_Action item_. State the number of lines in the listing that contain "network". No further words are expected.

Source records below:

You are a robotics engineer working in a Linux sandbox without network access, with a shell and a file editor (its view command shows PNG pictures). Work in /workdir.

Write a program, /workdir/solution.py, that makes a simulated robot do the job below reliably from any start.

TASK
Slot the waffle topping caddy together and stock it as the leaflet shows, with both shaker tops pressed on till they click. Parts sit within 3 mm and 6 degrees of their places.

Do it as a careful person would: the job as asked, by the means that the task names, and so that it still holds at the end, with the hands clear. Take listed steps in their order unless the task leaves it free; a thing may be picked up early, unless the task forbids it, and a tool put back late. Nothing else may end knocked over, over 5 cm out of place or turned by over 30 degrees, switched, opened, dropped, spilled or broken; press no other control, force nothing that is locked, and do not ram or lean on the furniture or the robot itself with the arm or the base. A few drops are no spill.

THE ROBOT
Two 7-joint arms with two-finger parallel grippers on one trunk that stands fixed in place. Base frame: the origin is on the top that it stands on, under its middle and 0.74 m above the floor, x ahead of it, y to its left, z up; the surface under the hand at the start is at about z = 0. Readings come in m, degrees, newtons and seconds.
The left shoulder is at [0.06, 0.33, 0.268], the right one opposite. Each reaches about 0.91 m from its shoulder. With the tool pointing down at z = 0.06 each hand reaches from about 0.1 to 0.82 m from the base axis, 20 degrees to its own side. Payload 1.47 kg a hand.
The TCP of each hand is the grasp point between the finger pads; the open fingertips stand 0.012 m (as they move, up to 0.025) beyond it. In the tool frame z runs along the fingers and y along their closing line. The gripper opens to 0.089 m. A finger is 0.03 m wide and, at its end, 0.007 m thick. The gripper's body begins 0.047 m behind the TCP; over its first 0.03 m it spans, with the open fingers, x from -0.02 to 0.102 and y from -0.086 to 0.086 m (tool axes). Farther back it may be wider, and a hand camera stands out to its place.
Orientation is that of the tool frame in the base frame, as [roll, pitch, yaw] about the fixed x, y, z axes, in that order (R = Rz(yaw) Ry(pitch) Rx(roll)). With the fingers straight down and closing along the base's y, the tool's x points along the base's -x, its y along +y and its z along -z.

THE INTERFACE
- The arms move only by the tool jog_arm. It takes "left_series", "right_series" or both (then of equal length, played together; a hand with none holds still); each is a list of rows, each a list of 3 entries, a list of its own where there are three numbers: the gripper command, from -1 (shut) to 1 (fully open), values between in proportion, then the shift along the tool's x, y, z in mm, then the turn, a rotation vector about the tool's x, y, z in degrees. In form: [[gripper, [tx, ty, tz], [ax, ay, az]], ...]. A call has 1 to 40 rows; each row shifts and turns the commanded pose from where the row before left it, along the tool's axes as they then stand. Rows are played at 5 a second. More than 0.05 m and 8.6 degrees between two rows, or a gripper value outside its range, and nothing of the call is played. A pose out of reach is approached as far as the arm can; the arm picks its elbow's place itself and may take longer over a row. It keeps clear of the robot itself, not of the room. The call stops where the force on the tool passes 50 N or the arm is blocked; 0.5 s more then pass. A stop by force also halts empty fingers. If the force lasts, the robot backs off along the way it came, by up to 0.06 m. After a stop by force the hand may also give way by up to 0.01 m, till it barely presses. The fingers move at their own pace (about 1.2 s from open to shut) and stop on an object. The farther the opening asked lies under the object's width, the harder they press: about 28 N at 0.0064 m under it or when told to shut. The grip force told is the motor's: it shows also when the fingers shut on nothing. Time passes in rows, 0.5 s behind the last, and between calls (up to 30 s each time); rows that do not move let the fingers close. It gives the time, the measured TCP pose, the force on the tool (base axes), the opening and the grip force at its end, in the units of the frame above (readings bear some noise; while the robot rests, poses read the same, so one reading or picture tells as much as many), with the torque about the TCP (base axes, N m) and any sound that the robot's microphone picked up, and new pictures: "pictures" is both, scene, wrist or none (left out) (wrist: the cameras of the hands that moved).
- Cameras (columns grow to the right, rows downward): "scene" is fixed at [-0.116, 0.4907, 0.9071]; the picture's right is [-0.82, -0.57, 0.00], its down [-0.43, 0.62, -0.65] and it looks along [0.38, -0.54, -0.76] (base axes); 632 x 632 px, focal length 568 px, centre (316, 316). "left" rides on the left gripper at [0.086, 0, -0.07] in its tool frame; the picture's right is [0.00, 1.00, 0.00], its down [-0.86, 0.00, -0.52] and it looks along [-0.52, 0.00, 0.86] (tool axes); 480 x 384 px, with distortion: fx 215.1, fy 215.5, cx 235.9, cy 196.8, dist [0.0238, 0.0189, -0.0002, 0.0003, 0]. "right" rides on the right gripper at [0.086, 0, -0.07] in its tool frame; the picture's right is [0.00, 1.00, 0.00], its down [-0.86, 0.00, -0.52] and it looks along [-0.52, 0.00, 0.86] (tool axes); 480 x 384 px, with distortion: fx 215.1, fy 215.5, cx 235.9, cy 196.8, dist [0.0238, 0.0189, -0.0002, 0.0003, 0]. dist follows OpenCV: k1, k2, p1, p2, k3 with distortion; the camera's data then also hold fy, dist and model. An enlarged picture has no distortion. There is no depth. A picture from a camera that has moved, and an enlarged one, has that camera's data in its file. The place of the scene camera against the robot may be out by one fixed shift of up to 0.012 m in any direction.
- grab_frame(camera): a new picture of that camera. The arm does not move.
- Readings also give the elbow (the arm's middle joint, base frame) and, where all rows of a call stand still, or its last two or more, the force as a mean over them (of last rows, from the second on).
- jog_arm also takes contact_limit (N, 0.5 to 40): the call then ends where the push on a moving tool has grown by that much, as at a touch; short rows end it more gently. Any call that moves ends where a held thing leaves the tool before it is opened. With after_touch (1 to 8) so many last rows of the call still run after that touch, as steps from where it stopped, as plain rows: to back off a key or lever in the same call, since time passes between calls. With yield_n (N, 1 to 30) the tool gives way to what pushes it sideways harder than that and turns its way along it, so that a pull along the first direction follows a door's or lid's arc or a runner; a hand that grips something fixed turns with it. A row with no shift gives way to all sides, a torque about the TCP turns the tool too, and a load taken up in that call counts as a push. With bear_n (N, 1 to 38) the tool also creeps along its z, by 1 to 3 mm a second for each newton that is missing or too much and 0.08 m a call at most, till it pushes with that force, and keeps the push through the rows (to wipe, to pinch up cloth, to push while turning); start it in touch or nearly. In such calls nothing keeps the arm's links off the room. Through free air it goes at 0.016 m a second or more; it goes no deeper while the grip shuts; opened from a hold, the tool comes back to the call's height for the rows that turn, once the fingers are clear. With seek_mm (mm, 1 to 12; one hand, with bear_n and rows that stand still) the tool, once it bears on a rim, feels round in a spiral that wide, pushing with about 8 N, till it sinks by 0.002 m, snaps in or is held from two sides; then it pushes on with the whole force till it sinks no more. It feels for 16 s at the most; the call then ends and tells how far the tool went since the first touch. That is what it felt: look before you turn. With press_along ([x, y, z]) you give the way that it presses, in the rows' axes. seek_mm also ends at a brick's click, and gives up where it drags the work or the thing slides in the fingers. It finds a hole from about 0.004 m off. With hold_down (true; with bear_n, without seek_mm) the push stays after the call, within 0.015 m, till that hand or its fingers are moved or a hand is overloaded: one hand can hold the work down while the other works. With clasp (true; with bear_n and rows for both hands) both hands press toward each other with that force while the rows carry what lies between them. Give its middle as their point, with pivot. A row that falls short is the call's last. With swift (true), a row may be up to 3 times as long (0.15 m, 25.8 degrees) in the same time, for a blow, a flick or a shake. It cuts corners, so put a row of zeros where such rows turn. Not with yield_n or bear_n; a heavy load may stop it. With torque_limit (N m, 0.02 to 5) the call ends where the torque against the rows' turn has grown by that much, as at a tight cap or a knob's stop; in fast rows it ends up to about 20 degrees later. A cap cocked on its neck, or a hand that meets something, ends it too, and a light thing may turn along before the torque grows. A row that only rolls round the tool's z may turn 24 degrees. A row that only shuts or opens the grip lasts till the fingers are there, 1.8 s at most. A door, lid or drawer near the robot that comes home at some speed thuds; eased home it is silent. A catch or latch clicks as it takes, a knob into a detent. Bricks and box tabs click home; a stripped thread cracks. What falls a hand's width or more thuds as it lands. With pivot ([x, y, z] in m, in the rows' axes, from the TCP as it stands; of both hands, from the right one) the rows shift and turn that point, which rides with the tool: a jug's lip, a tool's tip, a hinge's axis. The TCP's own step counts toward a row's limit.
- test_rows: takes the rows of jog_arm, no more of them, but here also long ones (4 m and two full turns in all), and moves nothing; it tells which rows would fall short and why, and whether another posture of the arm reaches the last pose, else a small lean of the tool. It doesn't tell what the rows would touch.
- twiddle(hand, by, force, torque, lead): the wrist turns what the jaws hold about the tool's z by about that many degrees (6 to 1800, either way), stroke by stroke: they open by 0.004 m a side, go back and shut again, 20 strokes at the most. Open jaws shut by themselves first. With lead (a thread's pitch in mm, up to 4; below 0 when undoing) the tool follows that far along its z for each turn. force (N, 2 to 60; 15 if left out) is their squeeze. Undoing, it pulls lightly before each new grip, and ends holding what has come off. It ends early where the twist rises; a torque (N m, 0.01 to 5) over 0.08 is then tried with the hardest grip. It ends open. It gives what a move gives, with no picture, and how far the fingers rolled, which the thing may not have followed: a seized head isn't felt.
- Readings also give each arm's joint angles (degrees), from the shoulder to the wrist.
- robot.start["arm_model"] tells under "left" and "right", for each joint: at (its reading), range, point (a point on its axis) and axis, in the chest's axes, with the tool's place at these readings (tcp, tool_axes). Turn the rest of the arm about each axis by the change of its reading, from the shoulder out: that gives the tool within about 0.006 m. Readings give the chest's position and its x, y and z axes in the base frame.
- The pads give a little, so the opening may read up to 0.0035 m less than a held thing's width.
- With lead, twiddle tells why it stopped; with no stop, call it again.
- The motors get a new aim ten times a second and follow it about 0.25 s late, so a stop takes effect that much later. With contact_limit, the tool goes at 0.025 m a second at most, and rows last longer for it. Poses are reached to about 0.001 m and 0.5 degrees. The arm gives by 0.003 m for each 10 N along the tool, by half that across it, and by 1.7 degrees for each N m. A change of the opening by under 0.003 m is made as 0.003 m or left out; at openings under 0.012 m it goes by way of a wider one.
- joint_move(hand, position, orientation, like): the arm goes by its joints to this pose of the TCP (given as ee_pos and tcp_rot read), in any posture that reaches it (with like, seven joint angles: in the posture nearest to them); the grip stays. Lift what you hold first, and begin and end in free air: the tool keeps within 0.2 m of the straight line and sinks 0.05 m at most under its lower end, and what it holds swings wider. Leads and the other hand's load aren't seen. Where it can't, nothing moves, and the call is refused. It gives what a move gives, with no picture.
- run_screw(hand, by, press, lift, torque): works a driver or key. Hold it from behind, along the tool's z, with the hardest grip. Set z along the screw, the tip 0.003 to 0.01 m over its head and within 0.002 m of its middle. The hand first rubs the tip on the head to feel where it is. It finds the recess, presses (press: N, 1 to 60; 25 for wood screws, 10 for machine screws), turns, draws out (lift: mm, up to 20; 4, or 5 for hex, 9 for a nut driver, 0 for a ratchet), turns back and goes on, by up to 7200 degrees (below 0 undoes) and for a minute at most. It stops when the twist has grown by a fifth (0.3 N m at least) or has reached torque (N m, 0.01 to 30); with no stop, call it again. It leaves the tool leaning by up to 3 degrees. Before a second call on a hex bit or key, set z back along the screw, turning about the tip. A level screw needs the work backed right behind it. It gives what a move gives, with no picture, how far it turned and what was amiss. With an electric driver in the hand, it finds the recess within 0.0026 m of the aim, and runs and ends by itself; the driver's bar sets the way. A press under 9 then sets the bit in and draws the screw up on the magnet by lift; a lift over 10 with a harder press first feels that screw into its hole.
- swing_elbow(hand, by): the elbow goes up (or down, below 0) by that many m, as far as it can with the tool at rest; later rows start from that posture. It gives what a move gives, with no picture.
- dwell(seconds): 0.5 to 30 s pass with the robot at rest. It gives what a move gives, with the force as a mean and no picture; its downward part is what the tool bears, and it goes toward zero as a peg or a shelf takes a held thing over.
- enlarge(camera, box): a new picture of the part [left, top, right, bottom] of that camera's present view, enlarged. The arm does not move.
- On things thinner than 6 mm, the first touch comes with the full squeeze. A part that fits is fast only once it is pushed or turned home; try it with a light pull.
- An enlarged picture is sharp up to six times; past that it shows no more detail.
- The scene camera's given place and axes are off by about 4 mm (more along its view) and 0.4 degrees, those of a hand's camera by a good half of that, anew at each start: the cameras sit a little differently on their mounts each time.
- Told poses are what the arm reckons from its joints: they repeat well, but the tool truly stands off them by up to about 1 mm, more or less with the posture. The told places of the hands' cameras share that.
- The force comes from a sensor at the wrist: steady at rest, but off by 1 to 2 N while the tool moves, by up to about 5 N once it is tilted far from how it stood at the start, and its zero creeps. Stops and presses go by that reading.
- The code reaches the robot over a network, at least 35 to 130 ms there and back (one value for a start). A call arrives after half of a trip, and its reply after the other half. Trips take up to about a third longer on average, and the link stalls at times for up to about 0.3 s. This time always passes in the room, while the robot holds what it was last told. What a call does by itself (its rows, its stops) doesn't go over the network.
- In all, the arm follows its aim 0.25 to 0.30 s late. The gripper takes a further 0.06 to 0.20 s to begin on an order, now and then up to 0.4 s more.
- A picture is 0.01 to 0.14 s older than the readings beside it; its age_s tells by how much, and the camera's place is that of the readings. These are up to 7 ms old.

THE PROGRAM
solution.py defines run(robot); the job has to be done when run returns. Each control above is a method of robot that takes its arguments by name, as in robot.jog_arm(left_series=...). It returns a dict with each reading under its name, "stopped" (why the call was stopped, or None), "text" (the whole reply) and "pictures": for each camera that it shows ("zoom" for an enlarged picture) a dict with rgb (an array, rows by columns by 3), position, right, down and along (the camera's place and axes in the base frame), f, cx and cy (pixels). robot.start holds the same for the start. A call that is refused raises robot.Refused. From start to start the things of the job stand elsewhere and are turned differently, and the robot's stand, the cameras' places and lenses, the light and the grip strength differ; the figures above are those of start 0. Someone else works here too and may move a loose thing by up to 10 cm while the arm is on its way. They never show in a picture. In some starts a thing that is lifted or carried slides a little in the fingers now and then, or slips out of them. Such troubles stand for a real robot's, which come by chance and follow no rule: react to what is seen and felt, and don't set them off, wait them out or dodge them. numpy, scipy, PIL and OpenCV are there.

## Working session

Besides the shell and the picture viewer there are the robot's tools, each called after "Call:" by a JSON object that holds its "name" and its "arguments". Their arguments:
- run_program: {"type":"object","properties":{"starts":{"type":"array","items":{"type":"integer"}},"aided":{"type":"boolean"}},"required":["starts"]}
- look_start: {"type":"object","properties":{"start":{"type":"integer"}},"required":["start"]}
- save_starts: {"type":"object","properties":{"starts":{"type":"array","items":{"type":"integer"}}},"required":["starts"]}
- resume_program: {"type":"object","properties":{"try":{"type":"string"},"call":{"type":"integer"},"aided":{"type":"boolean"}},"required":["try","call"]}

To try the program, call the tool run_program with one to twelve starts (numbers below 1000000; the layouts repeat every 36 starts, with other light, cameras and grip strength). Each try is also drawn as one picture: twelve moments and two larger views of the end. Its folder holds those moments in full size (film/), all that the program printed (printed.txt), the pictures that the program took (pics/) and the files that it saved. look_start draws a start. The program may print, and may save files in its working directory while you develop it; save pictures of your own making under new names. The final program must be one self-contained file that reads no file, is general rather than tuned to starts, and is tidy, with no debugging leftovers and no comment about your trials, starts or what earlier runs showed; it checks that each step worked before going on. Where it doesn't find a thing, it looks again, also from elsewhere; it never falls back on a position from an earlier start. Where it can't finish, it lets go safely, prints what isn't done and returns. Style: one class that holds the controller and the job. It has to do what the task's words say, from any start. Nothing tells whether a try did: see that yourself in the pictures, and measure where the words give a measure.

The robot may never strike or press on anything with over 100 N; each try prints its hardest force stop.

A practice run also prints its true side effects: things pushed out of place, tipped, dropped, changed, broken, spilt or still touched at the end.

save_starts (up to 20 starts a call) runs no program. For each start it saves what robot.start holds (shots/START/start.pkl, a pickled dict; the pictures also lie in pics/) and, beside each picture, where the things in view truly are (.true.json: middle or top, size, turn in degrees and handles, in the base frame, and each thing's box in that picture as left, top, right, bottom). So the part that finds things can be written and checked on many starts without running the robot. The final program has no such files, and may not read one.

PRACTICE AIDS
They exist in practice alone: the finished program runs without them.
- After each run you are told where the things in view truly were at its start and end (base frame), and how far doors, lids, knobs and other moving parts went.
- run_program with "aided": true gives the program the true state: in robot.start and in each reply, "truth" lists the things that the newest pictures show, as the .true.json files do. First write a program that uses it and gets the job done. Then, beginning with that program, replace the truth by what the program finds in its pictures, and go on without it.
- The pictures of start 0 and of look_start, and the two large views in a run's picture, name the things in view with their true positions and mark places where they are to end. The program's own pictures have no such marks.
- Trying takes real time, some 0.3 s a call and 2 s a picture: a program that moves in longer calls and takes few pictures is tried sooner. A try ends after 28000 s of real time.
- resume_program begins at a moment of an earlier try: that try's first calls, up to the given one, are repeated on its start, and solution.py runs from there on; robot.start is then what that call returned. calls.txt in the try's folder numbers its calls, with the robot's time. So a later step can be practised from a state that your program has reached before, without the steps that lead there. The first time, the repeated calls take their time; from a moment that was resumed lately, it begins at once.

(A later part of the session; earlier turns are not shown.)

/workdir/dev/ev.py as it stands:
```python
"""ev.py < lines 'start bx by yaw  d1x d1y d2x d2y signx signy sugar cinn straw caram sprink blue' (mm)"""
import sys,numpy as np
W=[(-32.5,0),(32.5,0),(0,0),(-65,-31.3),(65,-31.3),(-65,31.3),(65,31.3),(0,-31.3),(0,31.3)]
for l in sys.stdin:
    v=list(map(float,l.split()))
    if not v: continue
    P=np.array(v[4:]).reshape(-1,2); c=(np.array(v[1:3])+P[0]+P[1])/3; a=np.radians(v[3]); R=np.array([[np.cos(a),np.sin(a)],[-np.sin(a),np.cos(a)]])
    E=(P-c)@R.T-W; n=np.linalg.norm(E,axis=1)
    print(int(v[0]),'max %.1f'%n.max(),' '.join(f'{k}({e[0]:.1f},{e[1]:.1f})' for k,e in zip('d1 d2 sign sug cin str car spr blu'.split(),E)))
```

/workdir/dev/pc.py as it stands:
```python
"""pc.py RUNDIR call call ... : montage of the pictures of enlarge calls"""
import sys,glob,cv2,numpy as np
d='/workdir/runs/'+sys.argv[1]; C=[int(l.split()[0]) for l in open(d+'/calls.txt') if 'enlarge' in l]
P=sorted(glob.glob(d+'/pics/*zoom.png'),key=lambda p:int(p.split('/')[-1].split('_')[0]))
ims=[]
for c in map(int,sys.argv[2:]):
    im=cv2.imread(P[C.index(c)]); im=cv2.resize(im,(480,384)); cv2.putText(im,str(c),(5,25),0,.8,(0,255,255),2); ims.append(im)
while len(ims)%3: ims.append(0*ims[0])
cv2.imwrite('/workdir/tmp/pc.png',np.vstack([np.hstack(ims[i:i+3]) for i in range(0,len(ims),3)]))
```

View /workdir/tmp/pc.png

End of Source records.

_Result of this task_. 2